Since the start of the COVID-19 pandemic, dozens of countries around the world have effectively shut down their economies—factories have been closed, shops shuttered and supply chains have been tossed into disarray. In this fray, an unexpected form of trans-continental transport is rising to the top: trans-Eurasian rail.
The China-Europe rail product has been much maligned and criticized throughout its existence. The 30-plus line network that goes between China, Central Asia and Europe is still heavily subsidized by China, and has become synonymous with Beijing’s soft power—sometimes to the point of defying market fundamentals.
However, industry insiders know that many of these China-Europe rail lines are providing a much-needed middle ground between expensive air freight and slow ocean freight and have grown in usage to the extent that they are getting ready to be taken off fiscal life support. And due to the impact of the COVID-19 pandemic, these trains are becoming more needed than ever.
“It’s upside down,” says David Smrkovsky, a former global logistics manager at HP and Foxconn, of the impact on supply chains from the COVID-19 crisis. “I’ve never seen this before, especially in the cargo airfreight.”
What Smrkovsky was talking about was the fallout from the mass grounding of passenger flights, which don’t only carry people but cargo as well. 60% of the airfreight capacity between China and Europe and nearly 80% between China and the U.S. has vanished over the past month, and there are simply not enough designated cargo planes to make up for it.
“Once you start to reduce the flights between Europe and China, the price rises,” says Carlos Santana, general manager of Timex Industrial Investment, a Chinese logistics operator. “It’s the basic principle of economy: supply and demand.”
The cost to fly cargo has now shot up many-fold—sometimes two to three-times last year’s rates—and the transit times have tripled.
The issue is now global, and it’s having a dire effect on the automotive, fashion and electronic industries, who have grown accustomed to getting supplies and shipping their products around the world by air.

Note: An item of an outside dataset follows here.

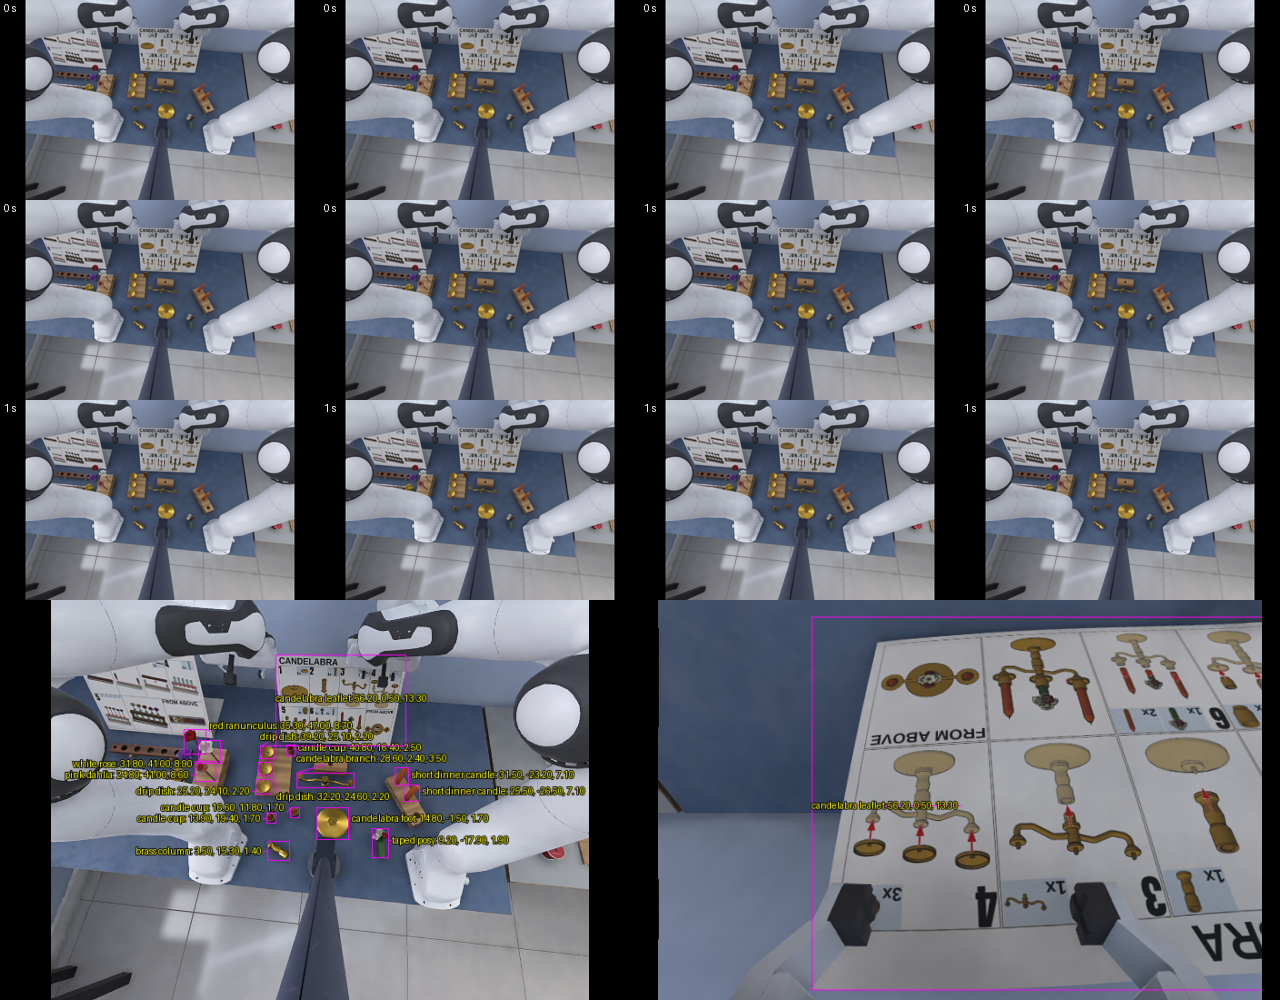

Many of these companies have been priced right out of the air cargo market altogether.
The situation for ocean freight has also been compromised due to the pandemic. During normal times, vastly more cargo is transported from China to Europe than the other way around, which often results in a glut of empty containers that need to be shipped back to China empty. But when the factories were closed in China during their period of mass quarantine, there was a drastic drop in shipments leaving the country. Reacting to this, many ocean carriers reduced their capacity by not sending out as many liners, which lead to something that nobody in logistics had ever seen before: a dearth of containers in Europe.
“Especially with the cancelation of the passenger flights, this has created an unbelievable mess,” Smrkovsky says. “This has created a very unbalanced situation where the global sea freight and container environment just got broken.”

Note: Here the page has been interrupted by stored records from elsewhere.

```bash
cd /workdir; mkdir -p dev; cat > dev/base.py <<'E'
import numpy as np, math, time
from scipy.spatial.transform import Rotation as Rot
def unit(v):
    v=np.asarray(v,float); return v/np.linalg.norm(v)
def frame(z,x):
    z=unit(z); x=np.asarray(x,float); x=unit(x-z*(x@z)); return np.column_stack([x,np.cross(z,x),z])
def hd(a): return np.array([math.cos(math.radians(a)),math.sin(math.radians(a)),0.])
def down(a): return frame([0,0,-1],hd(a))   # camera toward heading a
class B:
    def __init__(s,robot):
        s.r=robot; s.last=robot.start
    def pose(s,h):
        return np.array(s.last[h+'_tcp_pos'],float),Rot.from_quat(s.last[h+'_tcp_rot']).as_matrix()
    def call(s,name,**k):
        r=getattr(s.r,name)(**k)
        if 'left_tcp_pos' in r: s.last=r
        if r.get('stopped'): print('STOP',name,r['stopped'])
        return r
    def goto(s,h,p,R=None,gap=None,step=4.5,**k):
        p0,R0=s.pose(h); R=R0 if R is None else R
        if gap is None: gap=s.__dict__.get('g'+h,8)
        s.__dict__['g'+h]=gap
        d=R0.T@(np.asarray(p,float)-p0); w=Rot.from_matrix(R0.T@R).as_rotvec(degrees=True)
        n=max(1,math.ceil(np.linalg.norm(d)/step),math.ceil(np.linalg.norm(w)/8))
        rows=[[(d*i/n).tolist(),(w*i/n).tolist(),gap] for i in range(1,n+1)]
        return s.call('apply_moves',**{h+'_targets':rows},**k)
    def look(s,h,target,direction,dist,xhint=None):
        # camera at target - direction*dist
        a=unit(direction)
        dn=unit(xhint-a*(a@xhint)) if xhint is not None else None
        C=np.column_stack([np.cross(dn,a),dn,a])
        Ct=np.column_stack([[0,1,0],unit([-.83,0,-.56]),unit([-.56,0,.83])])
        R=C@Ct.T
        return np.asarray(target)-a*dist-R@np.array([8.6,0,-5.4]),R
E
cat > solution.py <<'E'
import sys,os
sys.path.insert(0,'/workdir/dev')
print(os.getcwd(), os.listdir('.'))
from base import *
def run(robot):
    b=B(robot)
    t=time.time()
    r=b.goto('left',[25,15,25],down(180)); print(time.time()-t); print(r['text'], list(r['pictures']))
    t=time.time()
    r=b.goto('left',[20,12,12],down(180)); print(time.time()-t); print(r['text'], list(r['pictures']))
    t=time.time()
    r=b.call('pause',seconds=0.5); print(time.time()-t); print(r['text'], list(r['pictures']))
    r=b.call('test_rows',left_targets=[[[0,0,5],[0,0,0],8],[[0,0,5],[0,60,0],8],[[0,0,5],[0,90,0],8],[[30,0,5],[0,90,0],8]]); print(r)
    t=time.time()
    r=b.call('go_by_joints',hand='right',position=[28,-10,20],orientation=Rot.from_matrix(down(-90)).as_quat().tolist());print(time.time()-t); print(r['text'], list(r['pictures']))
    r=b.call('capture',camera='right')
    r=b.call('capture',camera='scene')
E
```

Now that China is on the road to recovery, with most factories back up and running, a second wave of upheavals to the ocean freight industry has begun as Europe and the U.S. go into their respective lockdowns: less demand for what China produces. The ocean freight industry has responded by announcing even more blank sailings (cancelations), reducing capacity even further.
Santana predicts that many of the ports of Europe are only going to be running at 20-30% capacity in the coming months, making ocean liners with capacity for ten thousand containers overkill.
The COVID-19 pandemic has also had a drastic impact on the trucking industry. While the roads are open and diesel is cheap, borders that are usually free-flowing thoroughfares of trade have been clogged shut. While most national boundaries are technically open to trade, health inspections of drivers throughout Europe have ground border traffic down to a near halt. There is currently a line of trucks waiting to enter Poland from Germany that stretches for 50 kilometers. Between the Czech Republic and Slovakia the queue is 30 kilometers long. While the line of trucks trying to enter Hungary from Slovakia is so long that Slovakia is actually closing other borders to keep it from growing.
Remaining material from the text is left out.